I was proud that the boy who’d once been called a faggot for styling his hair in the ’Ta went on to live with gay guys in Brooklyn. Hell, just not being racist felt like an accomplishment at a certain point in my life. I never imagined I’d someday have heated discussions about transgender rights or know what “cis” meant. But where was all that now? I was living in the goddamn garage. A week earlier I’d been involuntarily committed to a psych ward. Mr. Fucking Lawyer. Sure as my brother was in the basement snorting Addies, I was staring at the NORTHWEST GRIZZLY WINNING FORMULA, kicking a flat soccer ball against the wall, so tipsy I could barely make contact, and drinking the same cheap beer we shotgunned after games. Good job not thinking it’s awesome to wear camo cargo pants anymore. Good job getting over subwoofer envy. Good job not getting in a fight for a couple of years. But fuck—what’s a JD worth in the fucking garage? Pretty good résumé you’ve got there, bub. Overqualified for making ash heaps on top of Coors Light cans.
The Bird popped her head in the garage and did a few head rotations. “Just a reminder for the gorilla in the lawn chair surrounded by beer cans and smoking like a trucker: you have your second psych appointment tomorrow.”
“Appreciate it. Night.”
“The town crier will be sounding her trumpet at nine a.m.”
The teenager sitting across from me at the Via Christi Behavioral Health Center annex was wearing huge wide-legged jeans and a black wolf T-shirt with purple and white lightning bolts shooting down from the moon behind the wolf’s head. He looked like he was no stranger to a Mountain Dew for breakfast. I imagined we were looking at an oxy addiction, maybe meth too. His mom sat next to him, purse lipped and scowling before muttering something about “Last time, goddammit. Last chance, mister. Ya understand?”
He reminded me of the kids that lived next door to us growing up. The ones that smelled like piss and child abuse. Shirtless in February and covered in dirt and Kool-Aid and screaming at us to stay off their fucking property—when they were six and four. And the Bird used to have to borrow margarine from them.

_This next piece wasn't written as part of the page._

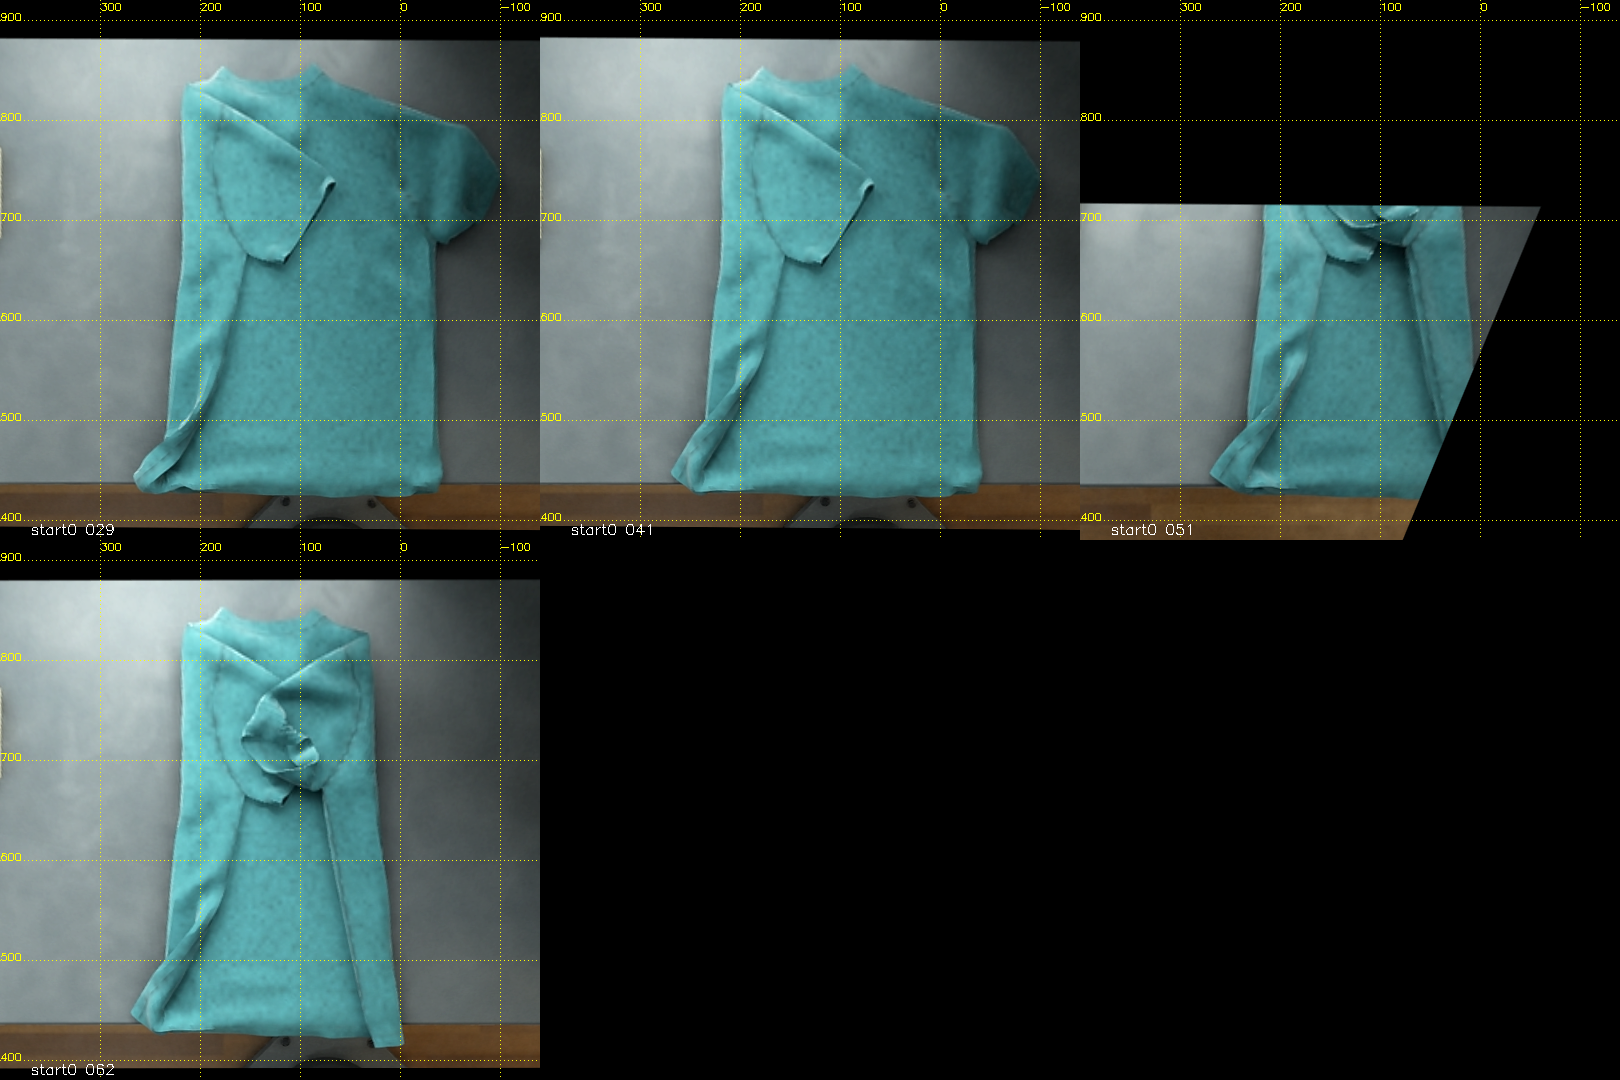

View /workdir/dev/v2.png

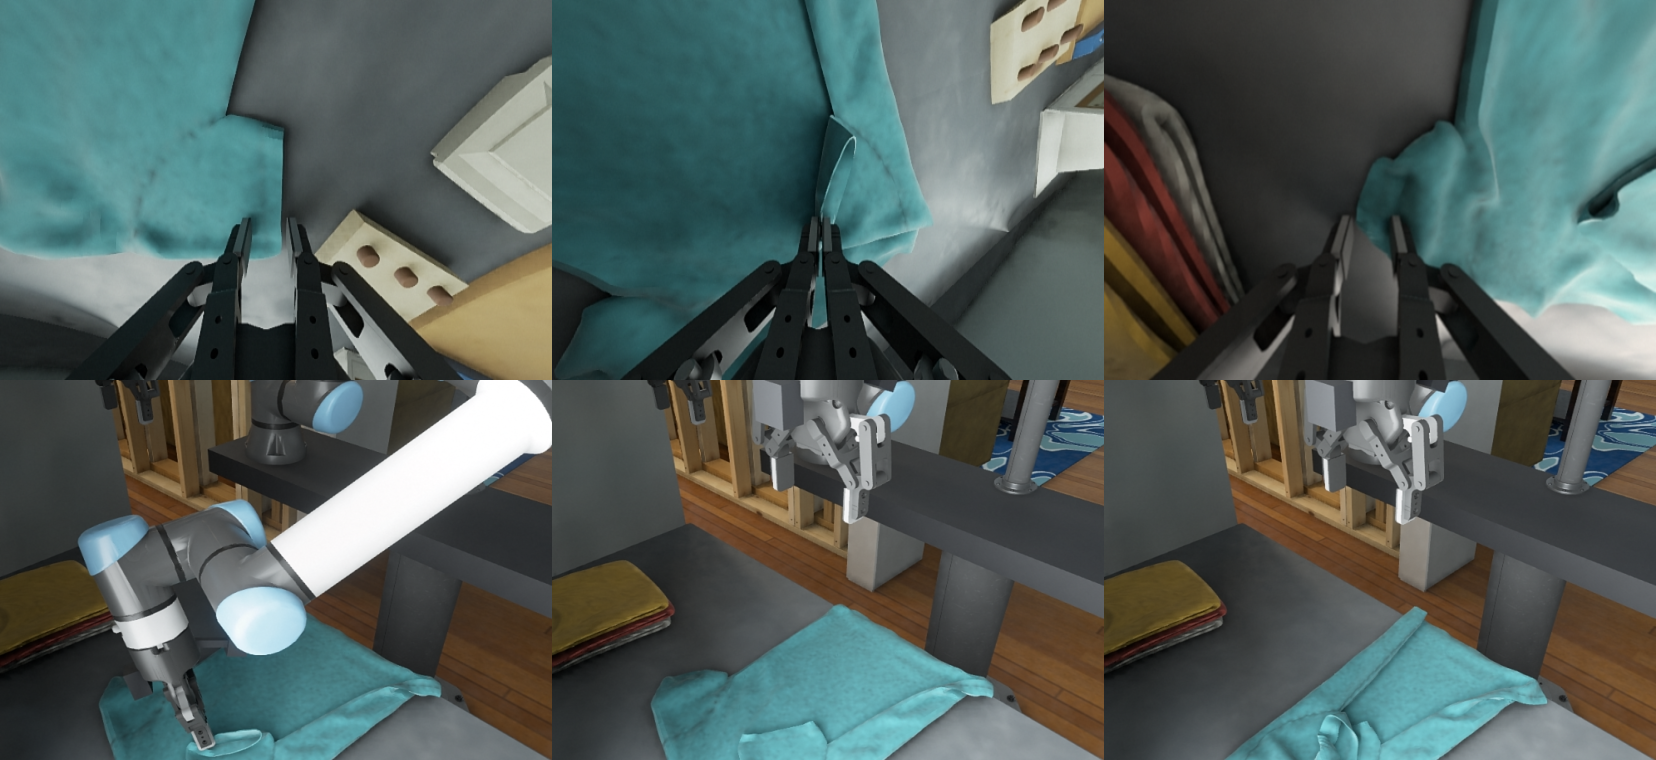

A medical assistant walked out dressed in sea-foam-green scrub bottoms and a white top covered with teddy bears holding balloons. She had straight bangs, a wet perm, and a yellow dye job. “Zachary McDermott, the doctor is ready for you.”
The psychiatrist, a middle-aged African American man, was jacked. I wondered if he worked out at the West Wichita YMCA or Gold’s on Central. As he started to ask questions, I pictured him bench-pressing 350 pounds while his lifting partner stood over him and screamed Lock it out, bro! There was a framed copy of the Serenity Prayer on the wall.
He started the interview in a doctorly monotone.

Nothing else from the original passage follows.